RTT: How do you feel about the pro-life arguments? Do you think emotional appeal is effective? Why or why not? Has the emotional appeal affected your views?
Lauren: Oh definitely. That was what got me to begin with I think. Abortion is painful, regardless of who you are, and the idea that that embryo/blastula/baby/zygote/fetus/whatever you want to call it, can feel it a thousand times more intensely than you can….that’s tragic.
RTT: With all the studies that have been done to show that the Z/E/F cannot feel pain until late second semester, were you still convinced otherwise due to emotional appeal?
Lauren: I was convinced by the pain factor mostly, and during the time leading up to the procedure I just had to block out those thoughts and remember I was doing what was for the best.
RTT: So has this experience made you change your stance/ views on abortion, or do you still feel the same as before?
Lauren: It has, I feel that I’m definitely on the fence now, because I would like to see abortion become unnecessary, but I do understand that all situations are very different.
RTT: What would you like to see done to reduce the numbers of abortions?
Lauren: Free birth control and birth control education in schools. Cut out government funding for the churches and give everyone free birth control.
RTT: Do you believe religion has any influence on reproductive rights and issues like abortion?
Lauren: No, I don’t think it should. Biology and religion are nowhere close to being the same thing.
RTT: Thank you so much for this opportunity to interview you.
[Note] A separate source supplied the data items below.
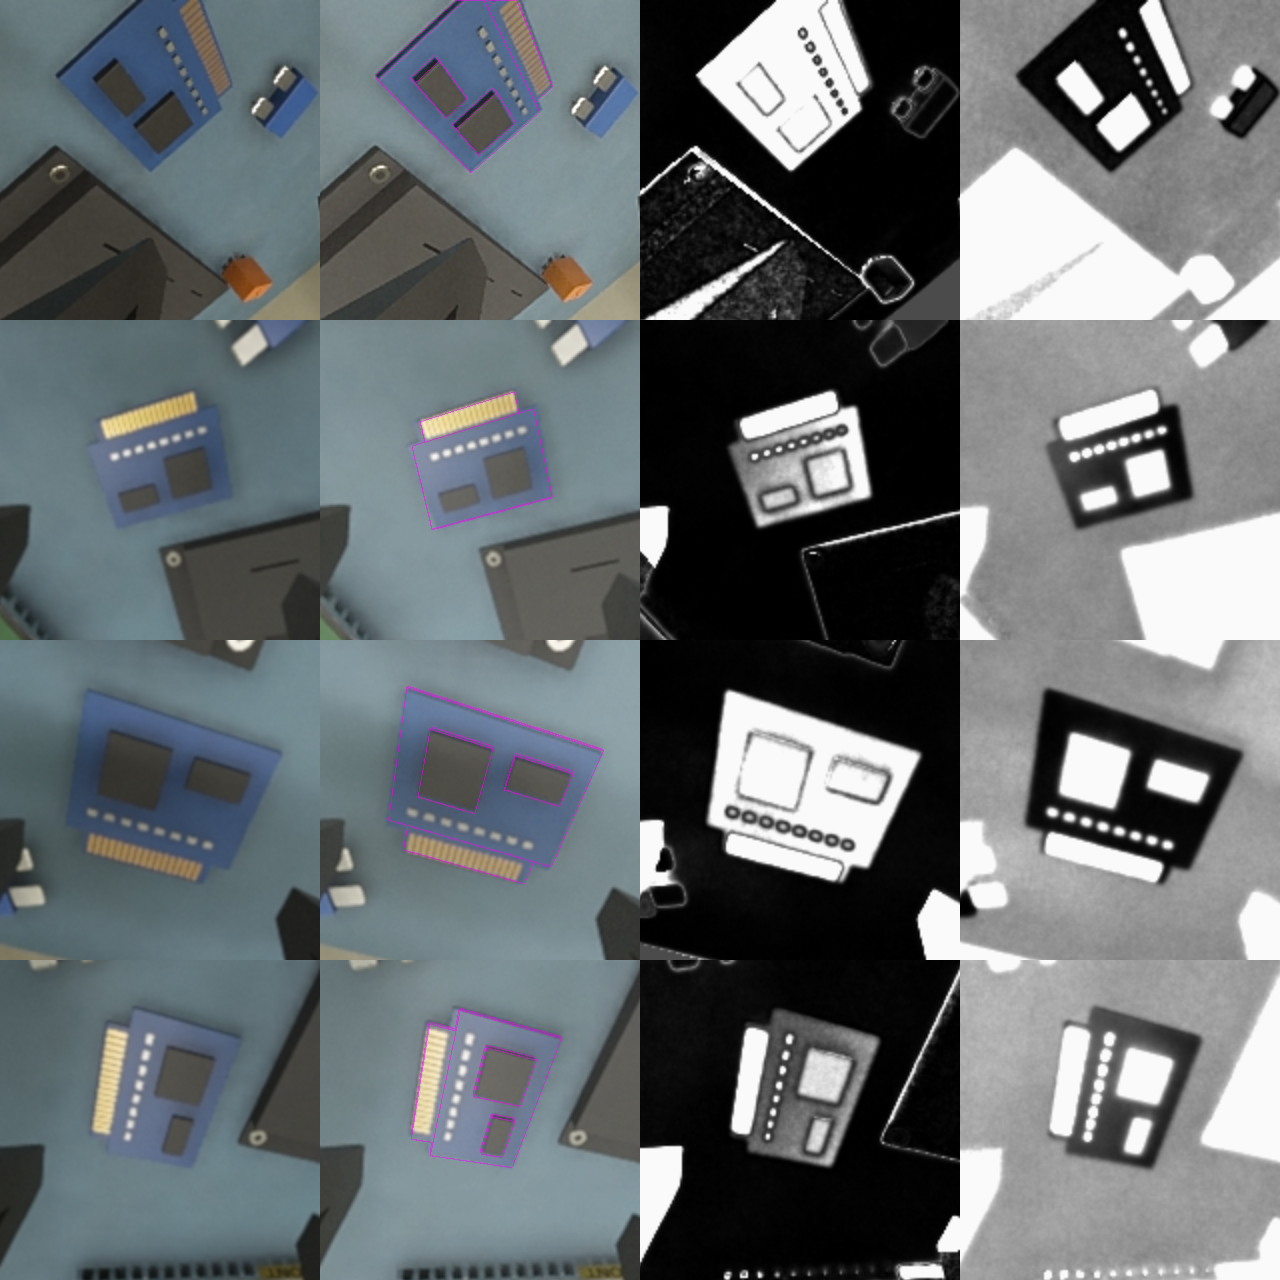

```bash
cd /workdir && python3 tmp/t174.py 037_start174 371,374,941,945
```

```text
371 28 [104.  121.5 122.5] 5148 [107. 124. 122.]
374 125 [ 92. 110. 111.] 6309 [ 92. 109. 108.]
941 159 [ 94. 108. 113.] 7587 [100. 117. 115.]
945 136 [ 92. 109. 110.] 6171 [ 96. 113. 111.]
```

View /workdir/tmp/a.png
I really appreciate your insight of the opposite side of the fence and how it has affected you.
I feel very grateful that I was able to speak with this lovely young lady. We exchanged questions and answers via Facebook.
******Names have been changed.

4 responses to “An Interview with a Pro-Life Woman and her Abortion Story.

  1. Unfortunately, she is wrong that Pro-Choicers dismiss the experiences of women who feel negatively about their abortions. Plus, Pro-Choicers DO believe that life begins at conception, we just don’t believe that it should have more rights than anyone else.

  2. I’m glad that she’s “on the fence”. but at the same time, I don’t think she realizes that pro-choicers don’t love abortions. I see abortions as I see any other medical procedure. It’s necessary and it’s better off safe and legal.

    I think she is pro-choice, but she just doesn’t want to be labeled as such because extreme pro-lifers make us look like baby-hating monsters. I don’t hate babies. In fact, I think they’re adorable and I’m a proud aunt to a beautiful baby girl.

  3. I think this is a powerfull website with a lot interesting blogposts about this stuff. And i just wanna say thnx for this. I’ll subscribe to your website to see if you post more stuff like these!

  4. This is great. Thanks so much for being brave enough to do this. I wish more would. We all KNOW that there are equally as many pro-lifers having abortions; they just swallow up the guilt. I believe that that’s actually the reason for their impassioned pleas. Guilt.

    Pro-Choice does not equal pro-abortion. It means exactly what it is – the right to choose.